He did not wonder at Cash's sudden interest, his abrupt change from
moody aloofness to his old partnership in trouble as well as in good
fortune. He knew that Cash was not fit for the task, however, and he
hurried the coffee to the boiling point that he might the sooner send
Cash back to bed. He gulped down a cup of coffee scalding hot, ate a few
mouthfuls of bacon and bread, and brought a cup back to Cash.
"What d'yuh think about him?" he whispered, setting the coffee down on
a box so that he could take Lovin Child. "Pretty sick kid, don't yuh
think?"
"It's the same cold I got," Cash breathed huskily. "Swallows like it's
his throat, mostly. What you doing for him?"
"Bacon grease and turpentine," Bud answered him despondently. "I'll have
to commence on something else, though--turpentine's played out I used it
most all up on you."
"Coal oil's good. And fry up a mess of onions and make a poultice." He
put up a shaking hand before his mouth and coughed behind it, stifling
the sound all he could.
Lovin Child threw up his hands and whimpered, and Bud went over to him
anxiously. "His little hands are awful hot," he muttered. "He's been
that way all night."
Cash did not answer. There did not seem anything to say that would do
any good. He drank his coffee and eyed the two, lifting his eyebrows now
and then at some new thought.
"Looks like you, Bud," he croaked suddenly. "Eyes, expression,
mouth--you could pass him off as your own kid, if you wanted to."
"I might, at that," Bud whispered absently. "I've been seeing you in
him, though, all along. He lifts his eyebrows same way you do."
"Ain't like me," Cash denied weakly, studying Lovin Child. "Give him
here again, and you go fry them onions. I would--if I had the strength
to get around."
"Well, you ain't got the strength. You go back to bed, and I'll lay him
in with yuh. I guess he'll lay quiet. He likes to be cuddled up close."

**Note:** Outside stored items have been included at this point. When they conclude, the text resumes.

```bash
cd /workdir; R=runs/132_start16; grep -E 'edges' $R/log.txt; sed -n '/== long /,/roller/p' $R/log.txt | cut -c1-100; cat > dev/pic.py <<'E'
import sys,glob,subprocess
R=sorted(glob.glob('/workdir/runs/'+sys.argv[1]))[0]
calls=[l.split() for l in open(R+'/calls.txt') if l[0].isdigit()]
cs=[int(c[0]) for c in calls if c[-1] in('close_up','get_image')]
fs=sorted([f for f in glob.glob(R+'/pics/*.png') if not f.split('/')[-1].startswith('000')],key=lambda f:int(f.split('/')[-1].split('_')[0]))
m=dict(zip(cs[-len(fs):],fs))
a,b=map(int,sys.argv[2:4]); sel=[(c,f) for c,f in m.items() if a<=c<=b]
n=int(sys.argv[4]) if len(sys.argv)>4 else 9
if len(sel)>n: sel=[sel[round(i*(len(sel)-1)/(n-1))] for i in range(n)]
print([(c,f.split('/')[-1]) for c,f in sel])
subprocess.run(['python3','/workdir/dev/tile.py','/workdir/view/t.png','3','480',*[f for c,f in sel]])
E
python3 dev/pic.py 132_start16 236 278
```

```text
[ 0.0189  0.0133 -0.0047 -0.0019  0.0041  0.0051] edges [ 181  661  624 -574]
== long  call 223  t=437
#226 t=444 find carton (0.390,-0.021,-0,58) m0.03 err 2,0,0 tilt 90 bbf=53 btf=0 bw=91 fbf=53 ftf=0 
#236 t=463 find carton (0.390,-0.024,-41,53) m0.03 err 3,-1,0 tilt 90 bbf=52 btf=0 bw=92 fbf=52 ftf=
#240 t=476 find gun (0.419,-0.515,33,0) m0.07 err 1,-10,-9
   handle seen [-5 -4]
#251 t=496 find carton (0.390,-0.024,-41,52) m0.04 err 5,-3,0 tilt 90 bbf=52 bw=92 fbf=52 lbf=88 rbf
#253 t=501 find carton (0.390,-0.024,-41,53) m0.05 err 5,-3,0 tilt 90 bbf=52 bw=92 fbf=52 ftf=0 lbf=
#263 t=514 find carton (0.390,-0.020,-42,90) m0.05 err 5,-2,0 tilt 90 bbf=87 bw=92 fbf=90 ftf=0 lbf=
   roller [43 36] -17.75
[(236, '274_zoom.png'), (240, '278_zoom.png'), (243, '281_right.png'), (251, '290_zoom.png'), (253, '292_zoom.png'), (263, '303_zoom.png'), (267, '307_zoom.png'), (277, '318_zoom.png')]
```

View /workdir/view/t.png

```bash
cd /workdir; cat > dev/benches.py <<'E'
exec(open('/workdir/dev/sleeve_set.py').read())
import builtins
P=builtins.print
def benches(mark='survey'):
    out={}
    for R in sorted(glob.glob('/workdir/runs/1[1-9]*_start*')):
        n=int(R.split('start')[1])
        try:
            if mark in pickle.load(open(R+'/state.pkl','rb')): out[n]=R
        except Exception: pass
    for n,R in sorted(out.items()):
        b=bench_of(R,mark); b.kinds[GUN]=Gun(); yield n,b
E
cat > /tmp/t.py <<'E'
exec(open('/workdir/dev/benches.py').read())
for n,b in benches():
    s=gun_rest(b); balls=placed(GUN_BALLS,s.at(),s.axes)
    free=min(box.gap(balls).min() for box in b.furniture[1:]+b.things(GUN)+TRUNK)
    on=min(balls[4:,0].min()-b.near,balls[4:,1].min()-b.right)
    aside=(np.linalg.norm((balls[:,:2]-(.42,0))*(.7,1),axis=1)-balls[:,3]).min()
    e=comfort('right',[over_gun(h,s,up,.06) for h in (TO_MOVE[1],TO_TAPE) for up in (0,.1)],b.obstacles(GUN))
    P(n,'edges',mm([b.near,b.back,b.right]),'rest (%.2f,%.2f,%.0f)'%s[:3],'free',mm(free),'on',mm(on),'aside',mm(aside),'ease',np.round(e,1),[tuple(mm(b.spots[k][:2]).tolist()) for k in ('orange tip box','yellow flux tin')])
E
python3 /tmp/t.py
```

In this way was the feud forgotten. Save for the strange habits imposed
by sickness and the care of a baby, they dropped back into their
old routine, their old relationship. They walked over the dead line
heedlessly, forgetting why it came to be there. Cabin fever no longer
tormented them with its magnifying of little things. They had no time
or thought for trifles; a bigger matter than their own petty prejudices
concerned them. They were fighting side by side, with the Old Man of the
Scythe--the Old Man who spares not.
Lovin Child was pulling farther and farther away from them. They
knew it, they felt it in his hot little hands, they read it in his
fever-bright eyes. But never once did they admit it, even to themselves.
They dared not weaken their efforts with any admissions of a possible
defeat. They just watched, and fought the fever as best they could, and
waited, and kept hope alive with fresh efforts.